Em 1929, chegava a esta cidade, vindo da Itália, sua grande Pátria,
Frei Adriano Ceresoli de Zânica. Imediatamente organizou trabalho eficiente e
operoso em prol do enriquecimento material, moral e educacional da terra que
vinha servir. Entre os benefícios advindos desse esforço a que se entregou
religiosamente, no qual empenhou todo o seu nobre caráter, toda uma invencível
dedicação, figura a banda de música São Francisco. Filarmônica que teve
apreciável importância na vida social, cívica e religiosa desta cidade, e dela,
vários elementos emigraram para dentro e fora do Estado, onde, em instituições
congêneres, experimentaram pelas suas aptidões, destacado apreço.
Frei Adriano
fez-se um dos melhores amigos de Barra do Corda, porque aliou a esse trabalho,
zelo esmerado de sacerdote pela paróquia que lhe fora confiada. Dez anos
depois, isto é, em 1939, volta à sua terra natal, para revê-la no aconchego da
família. Não ia bem de saúde e levava consigo, reservada, a ideia de, ao
regressar para o Brasil, trazer à sua nunca esquecida Barra do Corda e para seu
povo, a quem dava as melhores provas do seu amor e de sua estima paternais,
surpreendente novidade. A Segunda Guerra Mundial o apanhou na Itália, de onde
não mais pôde retirar-se, causando-lhe grandes embaraços e prejuízos, que
refletiram em cheio, no que tanto já havia feito pela nossa terra. No entanto,
ainda conseguiu salvar, daquela terrível calamidade, materiais e objetos
preciosos para a projetada Igreja que pretendia, dentro de normas e estilos
novos, construir para os barra-cordenses, e para outras importantes obras e
instituições que constam do seu longo programa de realizações. Regressando, em
setembro de 1946, à Barra do Corda, entusiástica e imponente, como a de grande
soldado que à pátria retorna empunhando a bandeira da vitória, foi a sua
chegada.
Para a edificação da atual Igreja Matriz, Frei Adriano trouxe algo
em torno de 9 toneladas de mármore e mosaicos de preciosos esmaltes de Veneza,
um concerto moderno de cinco pesados sinos de apreciável valor, 12 vitrais
artísticos para janelas, vistoso relógio de torre, várias obras de escultura,
uma Via-Sacra, de bronze, vasos e finos paramentos sacros. Para a banda de
música, trouxe 53 novos instrumentos, e para os músicos, bonés, cinturões e até
fardamento. Durante vários dias seguidos, o povo espontaneamente, acompanhado
pela banda São Francisco, transportou, da rampa ao Convento franciscano, para
mais de duzentas pesadas e grandes caixas, que acondicionavam todo o precioso
material e objetos, trazidos por Frei Adriano. Este fato foi, não há dúvida, o
ponto central da fé dos barra-cordenses e do apreço que tiveram o penoso
sacrifício, o inaudito esforço com que o destemido vigário conseguiu aportar
nesta cidade tão apreciável acervo religioso.

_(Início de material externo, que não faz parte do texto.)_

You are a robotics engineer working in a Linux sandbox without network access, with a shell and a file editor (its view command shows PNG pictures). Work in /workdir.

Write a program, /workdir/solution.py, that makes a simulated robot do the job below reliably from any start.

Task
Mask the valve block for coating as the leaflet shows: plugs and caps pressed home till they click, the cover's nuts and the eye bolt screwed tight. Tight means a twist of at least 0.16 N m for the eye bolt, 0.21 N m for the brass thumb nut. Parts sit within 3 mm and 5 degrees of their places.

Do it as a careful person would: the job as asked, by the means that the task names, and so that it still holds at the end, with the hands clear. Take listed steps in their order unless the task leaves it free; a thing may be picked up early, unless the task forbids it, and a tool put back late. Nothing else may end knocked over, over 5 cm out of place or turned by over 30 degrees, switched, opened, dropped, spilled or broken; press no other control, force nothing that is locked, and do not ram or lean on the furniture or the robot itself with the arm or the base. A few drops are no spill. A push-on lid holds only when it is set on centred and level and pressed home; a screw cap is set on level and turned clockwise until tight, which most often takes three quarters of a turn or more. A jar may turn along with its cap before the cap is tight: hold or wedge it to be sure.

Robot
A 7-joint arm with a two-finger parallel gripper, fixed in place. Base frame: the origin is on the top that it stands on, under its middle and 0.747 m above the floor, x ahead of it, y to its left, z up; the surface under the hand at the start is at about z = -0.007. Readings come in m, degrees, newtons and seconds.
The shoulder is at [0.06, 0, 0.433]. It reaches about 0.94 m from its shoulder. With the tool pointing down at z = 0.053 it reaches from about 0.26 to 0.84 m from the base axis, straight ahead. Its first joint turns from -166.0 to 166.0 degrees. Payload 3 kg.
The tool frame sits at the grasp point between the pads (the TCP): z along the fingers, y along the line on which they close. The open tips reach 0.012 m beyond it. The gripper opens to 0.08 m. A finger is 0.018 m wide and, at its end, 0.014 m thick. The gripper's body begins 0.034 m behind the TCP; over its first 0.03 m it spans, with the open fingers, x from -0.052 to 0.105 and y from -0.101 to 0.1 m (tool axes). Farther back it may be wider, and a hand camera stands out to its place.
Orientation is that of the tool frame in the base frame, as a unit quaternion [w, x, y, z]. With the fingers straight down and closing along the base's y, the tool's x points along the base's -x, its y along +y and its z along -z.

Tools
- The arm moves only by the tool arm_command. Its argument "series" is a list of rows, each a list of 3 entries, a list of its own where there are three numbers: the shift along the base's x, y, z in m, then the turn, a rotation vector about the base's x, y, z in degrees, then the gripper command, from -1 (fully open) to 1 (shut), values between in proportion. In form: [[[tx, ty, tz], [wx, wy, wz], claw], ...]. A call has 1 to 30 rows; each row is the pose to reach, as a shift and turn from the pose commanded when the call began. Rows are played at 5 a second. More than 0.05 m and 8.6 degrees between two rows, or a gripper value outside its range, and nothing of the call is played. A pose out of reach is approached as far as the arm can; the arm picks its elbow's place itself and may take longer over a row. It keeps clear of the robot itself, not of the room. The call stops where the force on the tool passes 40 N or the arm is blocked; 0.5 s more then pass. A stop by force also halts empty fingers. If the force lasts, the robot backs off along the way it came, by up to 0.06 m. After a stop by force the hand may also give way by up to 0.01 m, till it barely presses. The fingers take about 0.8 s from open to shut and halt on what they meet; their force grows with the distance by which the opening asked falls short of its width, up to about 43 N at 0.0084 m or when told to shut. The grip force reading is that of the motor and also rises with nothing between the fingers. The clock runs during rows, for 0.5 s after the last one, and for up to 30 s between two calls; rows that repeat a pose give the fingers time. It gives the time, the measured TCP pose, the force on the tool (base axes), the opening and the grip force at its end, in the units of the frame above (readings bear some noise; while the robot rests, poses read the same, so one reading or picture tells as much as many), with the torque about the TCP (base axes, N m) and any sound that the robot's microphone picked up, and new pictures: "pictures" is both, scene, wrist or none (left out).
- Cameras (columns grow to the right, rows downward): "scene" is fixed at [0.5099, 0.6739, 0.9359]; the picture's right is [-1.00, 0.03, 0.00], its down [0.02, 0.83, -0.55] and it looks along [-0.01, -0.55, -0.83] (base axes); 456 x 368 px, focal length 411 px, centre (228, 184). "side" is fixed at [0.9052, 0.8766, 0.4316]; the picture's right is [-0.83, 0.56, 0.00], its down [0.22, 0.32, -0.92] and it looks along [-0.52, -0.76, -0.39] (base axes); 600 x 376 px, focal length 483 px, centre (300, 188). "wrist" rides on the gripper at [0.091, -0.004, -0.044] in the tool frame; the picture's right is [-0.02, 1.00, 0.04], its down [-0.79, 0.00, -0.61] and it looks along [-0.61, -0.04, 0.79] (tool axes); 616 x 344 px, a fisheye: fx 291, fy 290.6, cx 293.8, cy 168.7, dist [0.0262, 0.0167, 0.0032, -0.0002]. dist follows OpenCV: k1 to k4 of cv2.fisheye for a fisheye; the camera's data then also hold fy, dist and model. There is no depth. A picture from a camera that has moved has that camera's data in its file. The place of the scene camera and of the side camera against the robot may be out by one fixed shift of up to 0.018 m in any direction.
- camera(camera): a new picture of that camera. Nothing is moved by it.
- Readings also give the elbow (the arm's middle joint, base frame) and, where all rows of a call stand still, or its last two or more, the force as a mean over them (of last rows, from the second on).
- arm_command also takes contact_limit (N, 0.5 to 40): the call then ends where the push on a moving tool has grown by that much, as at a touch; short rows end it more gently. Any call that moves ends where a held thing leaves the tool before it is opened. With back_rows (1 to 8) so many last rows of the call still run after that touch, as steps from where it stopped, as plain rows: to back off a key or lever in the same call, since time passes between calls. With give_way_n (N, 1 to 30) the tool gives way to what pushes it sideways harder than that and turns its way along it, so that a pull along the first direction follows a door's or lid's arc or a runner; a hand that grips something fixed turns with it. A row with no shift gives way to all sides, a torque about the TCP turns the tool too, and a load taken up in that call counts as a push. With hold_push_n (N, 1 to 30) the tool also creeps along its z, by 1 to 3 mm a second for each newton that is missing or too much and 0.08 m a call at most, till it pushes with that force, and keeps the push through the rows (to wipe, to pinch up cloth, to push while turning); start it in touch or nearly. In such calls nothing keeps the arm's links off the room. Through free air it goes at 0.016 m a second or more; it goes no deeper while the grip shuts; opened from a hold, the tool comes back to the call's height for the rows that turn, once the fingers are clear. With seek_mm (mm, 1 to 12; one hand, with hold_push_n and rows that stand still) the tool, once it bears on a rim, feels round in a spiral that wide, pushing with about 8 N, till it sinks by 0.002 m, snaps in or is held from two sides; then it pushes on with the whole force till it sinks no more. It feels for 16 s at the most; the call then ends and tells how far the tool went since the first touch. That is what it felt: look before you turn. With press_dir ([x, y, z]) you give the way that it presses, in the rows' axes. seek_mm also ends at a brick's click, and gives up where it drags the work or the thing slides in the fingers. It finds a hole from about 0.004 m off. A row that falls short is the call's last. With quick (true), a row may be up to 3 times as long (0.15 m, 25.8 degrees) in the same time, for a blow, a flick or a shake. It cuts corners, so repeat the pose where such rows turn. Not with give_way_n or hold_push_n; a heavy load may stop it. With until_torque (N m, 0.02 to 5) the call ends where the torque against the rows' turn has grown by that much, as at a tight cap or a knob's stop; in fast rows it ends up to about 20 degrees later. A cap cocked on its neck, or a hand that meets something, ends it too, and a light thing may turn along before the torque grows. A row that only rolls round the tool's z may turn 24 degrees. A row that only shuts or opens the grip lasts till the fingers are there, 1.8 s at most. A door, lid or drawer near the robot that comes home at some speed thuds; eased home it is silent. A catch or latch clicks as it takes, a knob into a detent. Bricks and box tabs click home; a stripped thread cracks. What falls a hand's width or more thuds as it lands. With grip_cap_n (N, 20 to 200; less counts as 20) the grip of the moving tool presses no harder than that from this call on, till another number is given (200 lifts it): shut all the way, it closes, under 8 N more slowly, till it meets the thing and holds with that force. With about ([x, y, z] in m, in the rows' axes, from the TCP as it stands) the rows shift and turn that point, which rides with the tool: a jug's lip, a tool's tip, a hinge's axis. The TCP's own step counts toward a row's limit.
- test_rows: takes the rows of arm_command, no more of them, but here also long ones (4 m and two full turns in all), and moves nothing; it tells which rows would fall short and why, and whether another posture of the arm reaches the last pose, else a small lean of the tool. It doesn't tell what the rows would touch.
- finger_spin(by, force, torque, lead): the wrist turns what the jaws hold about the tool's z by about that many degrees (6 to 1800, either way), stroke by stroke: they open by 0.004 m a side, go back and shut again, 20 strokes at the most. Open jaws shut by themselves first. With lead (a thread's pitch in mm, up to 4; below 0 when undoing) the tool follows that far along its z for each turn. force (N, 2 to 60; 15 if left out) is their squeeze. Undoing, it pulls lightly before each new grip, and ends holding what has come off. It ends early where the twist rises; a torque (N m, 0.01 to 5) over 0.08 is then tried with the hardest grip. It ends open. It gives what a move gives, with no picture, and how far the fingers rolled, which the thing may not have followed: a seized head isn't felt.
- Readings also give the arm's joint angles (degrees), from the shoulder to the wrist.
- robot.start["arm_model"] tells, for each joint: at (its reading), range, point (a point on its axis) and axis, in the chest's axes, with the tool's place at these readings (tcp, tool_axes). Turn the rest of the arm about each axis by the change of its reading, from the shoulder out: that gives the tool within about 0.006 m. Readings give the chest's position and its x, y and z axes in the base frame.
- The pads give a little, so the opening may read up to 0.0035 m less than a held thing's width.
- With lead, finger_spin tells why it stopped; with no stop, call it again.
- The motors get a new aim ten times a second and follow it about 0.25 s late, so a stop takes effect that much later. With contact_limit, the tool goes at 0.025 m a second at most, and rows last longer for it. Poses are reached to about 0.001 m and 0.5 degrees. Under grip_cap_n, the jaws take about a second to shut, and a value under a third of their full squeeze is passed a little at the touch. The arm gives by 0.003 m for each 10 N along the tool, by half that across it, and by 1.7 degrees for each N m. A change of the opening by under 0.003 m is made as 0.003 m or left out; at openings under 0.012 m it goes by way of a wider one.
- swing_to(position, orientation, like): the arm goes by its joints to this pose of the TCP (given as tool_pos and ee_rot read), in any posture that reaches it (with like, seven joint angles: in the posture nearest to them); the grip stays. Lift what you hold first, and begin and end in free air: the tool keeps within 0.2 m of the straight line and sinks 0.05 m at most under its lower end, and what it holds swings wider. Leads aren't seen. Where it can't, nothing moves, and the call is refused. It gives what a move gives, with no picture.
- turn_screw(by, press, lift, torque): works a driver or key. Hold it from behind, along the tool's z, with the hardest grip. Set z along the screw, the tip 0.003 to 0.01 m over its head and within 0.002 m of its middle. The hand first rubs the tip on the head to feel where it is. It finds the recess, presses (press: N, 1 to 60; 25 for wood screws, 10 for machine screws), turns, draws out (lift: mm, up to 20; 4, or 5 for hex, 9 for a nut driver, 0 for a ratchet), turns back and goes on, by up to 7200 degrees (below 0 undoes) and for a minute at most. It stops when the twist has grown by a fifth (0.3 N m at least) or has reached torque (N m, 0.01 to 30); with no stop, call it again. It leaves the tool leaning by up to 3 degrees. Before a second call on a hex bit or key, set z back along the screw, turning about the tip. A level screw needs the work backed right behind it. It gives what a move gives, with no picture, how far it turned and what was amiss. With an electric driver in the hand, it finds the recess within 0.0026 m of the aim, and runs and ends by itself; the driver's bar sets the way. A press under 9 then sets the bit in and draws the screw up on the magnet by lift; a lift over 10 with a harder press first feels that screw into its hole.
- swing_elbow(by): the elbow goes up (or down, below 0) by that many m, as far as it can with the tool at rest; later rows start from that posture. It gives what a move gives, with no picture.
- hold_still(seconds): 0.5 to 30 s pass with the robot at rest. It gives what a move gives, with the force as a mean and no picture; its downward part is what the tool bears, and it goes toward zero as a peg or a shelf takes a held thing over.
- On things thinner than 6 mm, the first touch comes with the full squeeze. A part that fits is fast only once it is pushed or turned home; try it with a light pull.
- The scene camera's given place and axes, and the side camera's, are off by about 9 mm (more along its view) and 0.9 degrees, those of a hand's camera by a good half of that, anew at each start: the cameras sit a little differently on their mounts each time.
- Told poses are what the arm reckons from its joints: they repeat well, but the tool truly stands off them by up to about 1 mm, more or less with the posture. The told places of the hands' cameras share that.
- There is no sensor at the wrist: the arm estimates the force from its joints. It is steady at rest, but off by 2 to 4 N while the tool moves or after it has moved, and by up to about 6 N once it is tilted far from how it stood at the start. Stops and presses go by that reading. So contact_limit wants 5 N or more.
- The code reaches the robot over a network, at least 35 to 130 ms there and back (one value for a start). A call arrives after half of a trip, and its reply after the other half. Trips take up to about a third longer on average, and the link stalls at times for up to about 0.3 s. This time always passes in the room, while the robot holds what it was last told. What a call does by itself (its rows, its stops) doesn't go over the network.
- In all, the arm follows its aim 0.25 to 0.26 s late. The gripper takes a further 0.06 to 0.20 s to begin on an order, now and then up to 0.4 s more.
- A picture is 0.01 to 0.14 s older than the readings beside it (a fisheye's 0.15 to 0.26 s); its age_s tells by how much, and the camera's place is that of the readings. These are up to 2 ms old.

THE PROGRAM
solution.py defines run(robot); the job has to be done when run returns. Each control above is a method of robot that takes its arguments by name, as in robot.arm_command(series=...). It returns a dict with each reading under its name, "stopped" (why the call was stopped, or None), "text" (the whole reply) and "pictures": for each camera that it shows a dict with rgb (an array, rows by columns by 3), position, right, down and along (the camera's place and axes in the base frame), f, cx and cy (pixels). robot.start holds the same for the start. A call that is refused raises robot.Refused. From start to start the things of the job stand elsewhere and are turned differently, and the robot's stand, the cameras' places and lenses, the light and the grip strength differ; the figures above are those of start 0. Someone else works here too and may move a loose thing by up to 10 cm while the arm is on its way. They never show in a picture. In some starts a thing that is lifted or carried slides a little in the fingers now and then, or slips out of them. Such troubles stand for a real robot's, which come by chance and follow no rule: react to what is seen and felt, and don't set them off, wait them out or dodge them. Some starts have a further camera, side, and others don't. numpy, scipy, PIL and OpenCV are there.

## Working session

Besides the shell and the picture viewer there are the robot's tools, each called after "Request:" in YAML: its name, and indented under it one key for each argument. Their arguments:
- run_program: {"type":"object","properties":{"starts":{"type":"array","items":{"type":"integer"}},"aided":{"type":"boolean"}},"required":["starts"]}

Magro, agitado, olhar vivo e penetrante, dinâmico e incansável, de
sólida formação teológica, além da cultura geral, foi um sacerdote com bagagem
intelectual suficiente e em dia com os problemas que lhe diziam respeito. Foi
um missionário que soube valorizar o seu apostolado quanto aos planos, e quanto
aos métodos. Inteligência cultivada, espírito empreendedor. Temperamento
combativo, enfrentou com desassombro adversários irreverentes e lutou com
perseverança contra acontecimentos imprevistos. Lutou e venceu.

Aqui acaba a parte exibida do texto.